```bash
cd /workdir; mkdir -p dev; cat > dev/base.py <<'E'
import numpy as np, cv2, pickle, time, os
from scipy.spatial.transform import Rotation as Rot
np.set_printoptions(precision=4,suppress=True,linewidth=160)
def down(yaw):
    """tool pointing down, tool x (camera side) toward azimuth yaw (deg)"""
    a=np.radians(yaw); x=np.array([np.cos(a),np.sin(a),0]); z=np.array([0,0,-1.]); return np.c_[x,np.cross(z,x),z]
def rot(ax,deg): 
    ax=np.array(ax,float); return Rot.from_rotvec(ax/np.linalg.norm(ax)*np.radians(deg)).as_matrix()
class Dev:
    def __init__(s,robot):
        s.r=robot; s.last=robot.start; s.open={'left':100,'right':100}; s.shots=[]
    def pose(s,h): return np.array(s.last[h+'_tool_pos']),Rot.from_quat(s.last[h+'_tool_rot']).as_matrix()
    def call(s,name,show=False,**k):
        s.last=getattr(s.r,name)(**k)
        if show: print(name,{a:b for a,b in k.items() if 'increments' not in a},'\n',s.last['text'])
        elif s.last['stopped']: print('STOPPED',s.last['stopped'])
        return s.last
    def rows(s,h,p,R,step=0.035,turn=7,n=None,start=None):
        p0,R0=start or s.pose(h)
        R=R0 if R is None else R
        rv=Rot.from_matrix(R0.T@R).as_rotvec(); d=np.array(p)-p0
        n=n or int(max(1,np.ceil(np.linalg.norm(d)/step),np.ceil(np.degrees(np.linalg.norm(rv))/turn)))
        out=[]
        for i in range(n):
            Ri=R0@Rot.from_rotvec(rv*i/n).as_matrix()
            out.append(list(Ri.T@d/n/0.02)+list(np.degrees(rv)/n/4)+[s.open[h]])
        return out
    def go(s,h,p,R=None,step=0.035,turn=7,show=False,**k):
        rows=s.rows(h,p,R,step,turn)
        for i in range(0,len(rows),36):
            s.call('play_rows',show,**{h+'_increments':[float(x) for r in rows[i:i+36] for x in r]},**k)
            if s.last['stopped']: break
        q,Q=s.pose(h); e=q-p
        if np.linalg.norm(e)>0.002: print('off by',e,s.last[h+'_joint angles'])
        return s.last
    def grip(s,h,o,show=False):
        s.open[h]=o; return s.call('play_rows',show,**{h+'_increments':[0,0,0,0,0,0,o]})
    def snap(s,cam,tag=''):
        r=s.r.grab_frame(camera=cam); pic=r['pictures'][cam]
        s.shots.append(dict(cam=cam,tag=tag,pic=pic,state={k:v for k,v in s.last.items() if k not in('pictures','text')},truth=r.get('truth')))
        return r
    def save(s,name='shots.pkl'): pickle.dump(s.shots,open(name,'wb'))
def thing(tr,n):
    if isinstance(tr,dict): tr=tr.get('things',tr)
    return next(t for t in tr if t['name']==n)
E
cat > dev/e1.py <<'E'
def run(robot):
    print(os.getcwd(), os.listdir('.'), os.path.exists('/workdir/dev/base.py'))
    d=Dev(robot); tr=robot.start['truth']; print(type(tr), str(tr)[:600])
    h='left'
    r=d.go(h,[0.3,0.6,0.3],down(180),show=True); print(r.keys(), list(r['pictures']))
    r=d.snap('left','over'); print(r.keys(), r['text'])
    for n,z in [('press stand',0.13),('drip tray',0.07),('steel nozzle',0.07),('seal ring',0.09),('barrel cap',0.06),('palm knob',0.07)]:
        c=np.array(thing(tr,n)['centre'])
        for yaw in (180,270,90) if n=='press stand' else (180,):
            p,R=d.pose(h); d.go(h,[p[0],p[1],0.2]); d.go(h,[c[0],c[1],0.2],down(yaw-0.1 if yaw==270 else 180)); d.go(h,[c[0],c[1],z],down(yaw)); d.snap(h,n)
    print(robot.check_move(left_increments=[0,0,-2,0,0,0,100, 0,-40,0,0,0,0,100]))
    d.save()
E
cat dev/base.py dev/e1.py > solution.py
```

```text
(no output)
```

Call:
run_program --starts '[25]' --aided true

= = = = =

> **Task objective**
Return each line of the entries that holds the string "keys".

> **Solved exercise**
    r=d.go(h,[0.3,0.6,0.3],down(180),show=True); print(r.keys(), list(r['pictures']))
    r=d.snap('left','over'); print(r.keys(), r['text'])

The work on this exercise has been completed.